Hey, thanks Raymond! Flattery will get you everywhere. I'm switching online brokers!

It's interesting that so much is being made of this story, although it is hardly something new. Take a look at what people in the software industry have been saying for years. Guy Kawasaki says "Don't worry, be crappy!" Richard Gabriel explained why "Worse Is Better"... and frankly, from a software business perspective, both are right.

In my prior experience doing QA in the software industry, we had the thumbscrews put on us numerous times to ship software that we didn't think was ready to go out the door. Talk to anyone in QA... the pressure is definitely there.

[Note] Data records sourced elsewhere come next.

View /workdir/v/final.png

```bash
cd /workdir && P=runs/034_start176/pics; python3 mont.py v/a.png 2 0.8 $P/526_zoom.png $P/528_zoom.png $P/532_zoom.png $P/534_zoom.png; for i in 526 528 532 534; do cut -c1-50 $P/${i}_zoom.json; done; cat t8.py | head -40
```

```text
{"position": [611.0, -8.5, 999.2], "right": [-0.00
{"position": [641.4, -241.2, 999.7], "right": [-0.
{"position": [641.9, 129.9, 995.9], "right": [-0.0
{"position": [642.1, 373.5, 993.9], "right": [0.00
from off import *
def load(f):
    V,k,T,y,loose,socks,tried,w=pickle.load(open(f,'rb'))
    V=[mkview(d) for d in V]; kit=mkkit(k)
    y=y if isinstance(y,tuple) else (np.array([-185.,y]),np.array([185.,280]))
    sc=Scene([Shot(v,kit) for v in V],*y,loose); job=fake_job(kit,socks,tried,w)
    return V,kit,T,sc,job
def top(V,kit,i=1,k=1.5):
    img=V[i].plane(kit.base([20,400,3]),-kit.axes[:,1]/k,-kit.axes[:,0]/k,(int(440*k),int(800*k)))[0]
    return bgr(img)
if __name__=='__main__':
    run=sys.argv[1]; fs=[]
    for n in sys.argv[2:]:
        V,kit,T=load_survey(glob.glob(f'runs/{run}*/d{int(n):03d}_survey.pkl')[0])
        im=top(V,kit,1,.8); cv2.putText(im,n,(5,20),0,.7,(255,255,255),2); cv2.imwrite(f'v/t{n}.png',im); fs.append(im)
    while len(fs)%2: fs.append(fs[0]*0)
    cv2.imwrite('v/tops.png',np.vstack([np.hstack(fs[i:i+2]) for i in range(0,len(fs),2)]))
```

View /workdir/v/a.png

All the 80 hour weeks leading up to a major release don't matter, because if there are still bugs in the software, it is obviously your fault for them being there, right?!

The answer, I think, isn't just open source. The answer is for some sort of open source group to work with companies to not only adopt open source software as a standard within x amount of time, but also to dedicate money to hiring developers to improve the software they use. If these two elements could be combined somehow, a lot more progress would be made and everyone would benefit.
posted by insomnia_lj at 3:05 AM on October 21, 2001


I think the difference now is that this story covers the issues at the CIO level. In the past, the CIOs of the world were generally not aware/concerned of the problems in the software they'd purchased (after all, the sales guy assured him it was great over that four-figure dinner) and might even have blamed their staff for the implementation problems. This lead to people sneaking in other software or, if possible, not using the software at all - all quite unofficial and while it made their lives easier, it doesn't hurt the vendor.

If enough top-level managers realize how their traditional trust of the software and hardware vendors has been abused and start demanding better quality, we might see changes happen much faster than if the changes creap in from the bottom. A single large company announcing that, say, it will be using StarOffice 6 instead of Office XP would get a great deal of from Redmond.